Somewhere

Film : Somewhere (2009)

Réalisateur : Sofia Coppola

Acteurs : Stephen Dorff, Elle Fanning, Chris Pontius, Michelle Monaghan .

Durée : 01:38:00


Les pérégrinations d’une star hollywoodienne à la dérive et ses retrouvailles avec sa fille de onze ans sont souvent émouvantes mais aussi très longuettes. Elles constituent néanmoins une bonne métaphore du questionnement sur le but de l’existence humaine.
Il s’agit du quatrième film de Sofia Coppola, fille de Francis Ford Coppola, réalisateur des inoubliables Apocalypse
Now et Le parrain, et qui commence à s’imposer par elle-même. Du reste, le film fut une véritable histoire de famille puisqu’il fut produit par Francis Ford et Roman Coppola, frère de Sofia, tandis que la musique est signée du groupe Phoenix dont le leader est Thomas Mars, compagnon de la réalisatrice. Le film fut récompensé par le Lion d’or de la Mostra de Venise 2010 remis des mains de Quentin Tarantino, ancien compagnon de la cinéaste ce qui ne manqua pas de déclencher une polémique.

Avec ce film, Sofia Coppola  tourne le dos à la grosse machine Marie-Antoinette pour revenir dans la veine du cinéma intimiste de  Lost in Translation, par ailleurs seul de ses films avec Somewhere à être issu d’un scénario original. On retrouve donc ici la patte typique de la réalisatrice et son style de mise en scène bien particulier : rythme très lent, changement de scène très brute, caméra à l’épaule, plan fixe long. Roman Coppola
déclara que «  Sofia souhaitait traiter ce projet à la manière intimiste du cinéma européen tout en lui insufflant son style personnel » et que « notre priorité était de nous délester de tout ce qui peut peser sur un film ». De fait, il n’y a que très peu d’action dans ce film, l’essentiel étant focalisé sur l’attitude des personnages et leurs relations entre eux. Il n’est pas toujours facile de suivre les pérégrinations de cet acteur hollywoodien un peu paumé, incarné de manière convaincante par Stephen Dorff, plutôt habitué aux films d’action (Blade de Stephen Norrington, Riders de Gérard Pirès) et vu récemment dans World Trade Center de Oliver Stone et Public ennemies de Michael Mann. A ses côtés, le personnage de Cleo est joué par Ellen Fanning, petite sœur de Dakota Fanning, autre enfant star, que l’on a déjà vu dans Babel de Alejandro Gonzalez Inarritu, Déjà vu de Tony Scott, L’étrange histoire de Benjamin Button de David Fincher. Cette toute jeune actrice est confondante
de naturel et d’aisance dans un rôle qui semble avoir été écrit pour elle. Il faut d’ailleurs signaler qu’une bonne partie des dialogues et des situations a été improvisée, la réalisatrice préférant miser sur les relations entre ses acteurs plutôt que sur leurs répétitions. Une option qui se ressent à la vision du film tant leur complicité est évidente.

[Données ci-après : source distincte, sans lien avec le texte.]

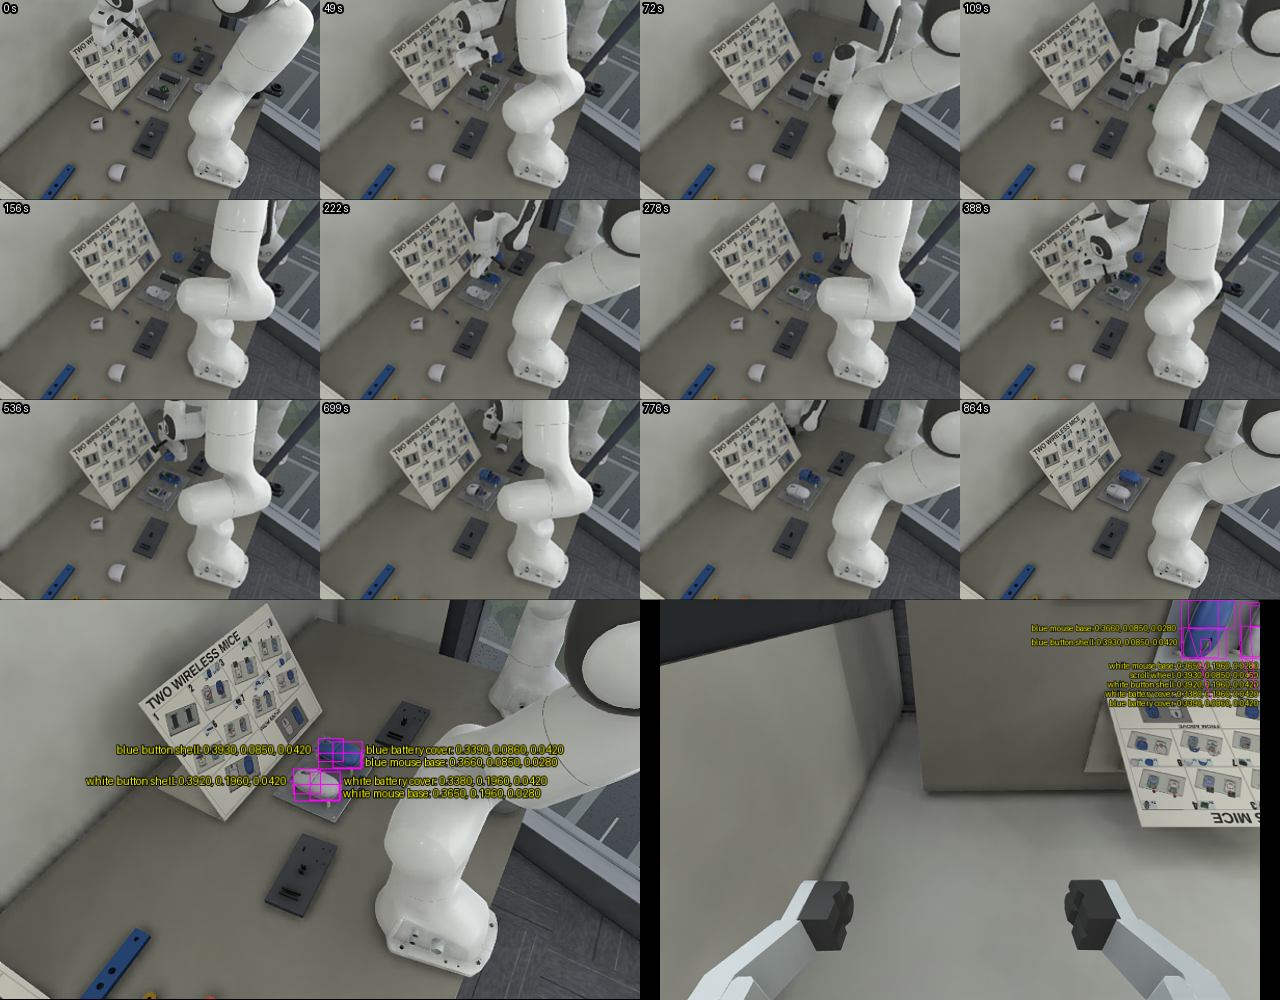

L’absence d’action se ressent également lors du déroulement du film lorsque l’on constate que le personnage principal est bien revenu au point de départ : une vie oisive, festive, faite essentiellement d’alcool et de rencontres sexuelles sans lendemain. Pourtant, le contact avec sa fille l’a bien changé dans la mesure où il a apprit à avoir d’autres centres d’intérêts et à sortir, même momentanément, de sa léthargie qui le caractérise durant tout le film. Il s’en rend d’ailleurs bien compte lorsque, après le départ de sa fille, il admet n’être rien, moins que rien. Cet homme qui est
censé avoir tout pour lui (bon métier, hôtel de luxe, succès auprès des femmes, fille aimante) est en réalité dépossédé de l’essentiel, un vrai sens à sa vie qu’il ne trouve pas. Une situation qu’il semblait avoir accepté et qui lui devient finalement insupportable lorsqu’il en prend pleinement conscience. Ainsi peut-on interpréter la dernière scène du film où l’on voit Johnny descendre de sa voiture en plein no man’s land et marcher droit devant lui. Sofia Coppola a ainsi expliqué le titre du film par « une évocation poétique d’un moment dans la vie de cet homme, et le titre reflète la conscience qu’il a de devoir aller quelque part sans savoir où exactement ». Un questionnement sur la vacuité de l’existence humaine et la finalité de la vie sur terre assez classique dans le cinéma d’auteur et traité en l’occurrence dans le cadre de la vie d’une star de cinéma. Questionnement intéressant et joliment mis en scène, mais aussi très longuet, voire ennuyeux. On appréciera néanmoins l’importance
primordiale (voire rédemptrice) accordée in fine à la famille, seul élément qui permette réellement de couper, même provisoirement, avec une existence futile et de se poser les questions qui font mal.